On Friday, December 5, Miami Art Week hit its emotional and cultural peak with the triumphant return of Creativo, now in its sixth year and still the undisputed heartbeat of the city’s creative ecosystem. This is the annual gathering where the lines between art, fashion, music, technology, science, and raw human connection simply cease to exist.
The 2025 theme, “Jump On It,” was a sultry, full-volume tribute to the 30th anniversary of Ginuwine’s 1996 classic “Pony,” a song that has outlived trends, soundtracked strip clubs and Magic Mike alike, and somehow still feels dangerous. What could have been pure camp instead became cultural scripture: sensuality as confidence, nostalgia as invitation.
The venue was a jaw-dropping private waterfront estate in Belle Meade. From more than 12,000 RSVPs, exactly 750 guests made the cut. They showed up dressed like they had raided the sexiest Western ever filmed: rhinestone cowboy hats, silk scarves tied at the throat, vintage leather, belt buckles the size of dinner plates. It was not costume. It was commitment.
Producer Sasha Bernier put it plainly:
“Creativo is where the collision of art, music, fashion, technology, and science happens. It is a true celebration of creatives and artists.”
This year, that collision had a pulse.
Fashion, Philanthropy, and a Seven-Year-Old Superstar
The emotional center of the night arrived with a double-header runway that no one will forget.
Cassandra Youngs Couture opened with luminous, made-to-measure gowns designed to make every woman feel invincible. The first model down the runway, however, was not a model at all. She was seven-year-old Isabella Sophia, a congenital heart-defect survivor, walking hand in hand with reigning pageant queen and Mrs. America contender Eddah Wanyoike. Isabella’s own artwork lined the runway, radiating the simplest and most powerful message of the evening: love, kindness, and the healing force of creation. She was not there for optics. She owned the room and stole every heart in it.
After the tears came the treasure. Janet Mandell turned the same runway into a living museum, presenting fifteen looks of archival, ultra-luxury vintage from houses like Cavalli and Chanel. Each piece averaged around 20,000 dollars and carried decades of provenance. Legacy met living history in real time.
Soundtrack to the Fantasy
Jessica Mah, a Silicon Valley entrepreneur turned DJ, delivered an intelligent EDM set that never once felt generic. Miami’s own Zuleika Najar followed with a mix of 80s and 90s classics folded into Latin rhythm and fearless transitions.
Then the lights dropped, and rising Miami R&B artist Evans took the stage.

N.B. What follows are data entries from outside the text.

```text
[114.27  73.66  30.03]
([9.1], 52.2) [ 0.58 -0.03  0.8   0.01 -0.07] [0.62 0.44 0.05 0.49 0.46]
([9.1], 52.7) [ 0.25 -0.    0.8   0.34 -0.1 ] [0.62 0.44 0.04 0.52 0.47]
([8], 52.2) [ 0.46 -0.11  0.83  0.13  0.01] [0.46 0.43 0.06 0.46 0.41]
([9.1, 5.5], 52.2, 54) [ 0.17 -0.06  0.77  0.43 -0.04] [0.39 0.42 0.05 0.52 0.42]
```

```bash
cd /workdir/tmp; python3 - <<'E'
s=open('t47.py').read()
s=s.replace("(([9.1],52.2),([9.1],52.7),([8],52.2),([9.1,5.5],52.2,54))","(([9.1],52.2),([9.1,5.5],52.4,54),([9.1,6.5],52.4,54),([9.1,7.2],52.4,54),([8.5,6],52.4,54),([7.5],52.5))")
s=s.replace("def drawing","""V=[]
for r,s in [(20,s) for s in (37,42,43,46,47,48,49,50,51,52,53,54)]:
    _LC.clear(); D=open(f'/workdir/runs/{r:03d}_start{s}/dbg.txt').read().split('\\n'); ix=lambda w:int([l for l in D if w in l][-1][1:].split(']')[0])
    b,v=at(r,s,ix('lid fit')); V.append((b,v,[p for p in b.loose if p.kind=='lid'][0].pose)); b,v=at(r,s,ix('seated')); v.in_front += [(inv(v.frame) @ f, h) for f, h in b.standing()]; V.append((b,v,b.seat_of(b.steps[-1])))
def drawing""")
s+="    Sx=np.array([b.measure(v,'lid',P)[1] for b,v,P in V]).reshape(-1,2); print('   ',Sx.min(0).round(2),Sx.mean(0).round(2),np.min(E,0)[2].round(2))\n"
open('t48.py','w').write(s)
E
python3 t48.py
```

His slowed, velvet rendition of “Pony” felt like a private serenade to all 750 guests at once. He moved into Justin Timberlake’s “Until the End of Time” and Ne-Yo’s “Closer,” every note a silk-wrapped knockout.
The Mediterranean spread by Sufrat was flawless: smooth hummus, spiced kebabs, warm herb dishes. Bars poured Barcelo Rum, Pink Sands, Lalo Tequila, Neau Water, Strega, Askur Gin, Helix Vodka, and Voga Italia deep into the night.
Creativo has never been a party pretending to be a salon. It is the rare salon that knows how to throw a party. It is a place where a seven-year-old heart warrior shares the spotlight with vintage Chanel, where EDM blends into R&B classics, where couture and kindness inhabit the same breath.
Mark your calendars. The Creativo tribe is already counting down to next year’s seventh edition during F1 Miami Grand Prix weekend in May.
Until then, Miami, keep that pony saddled.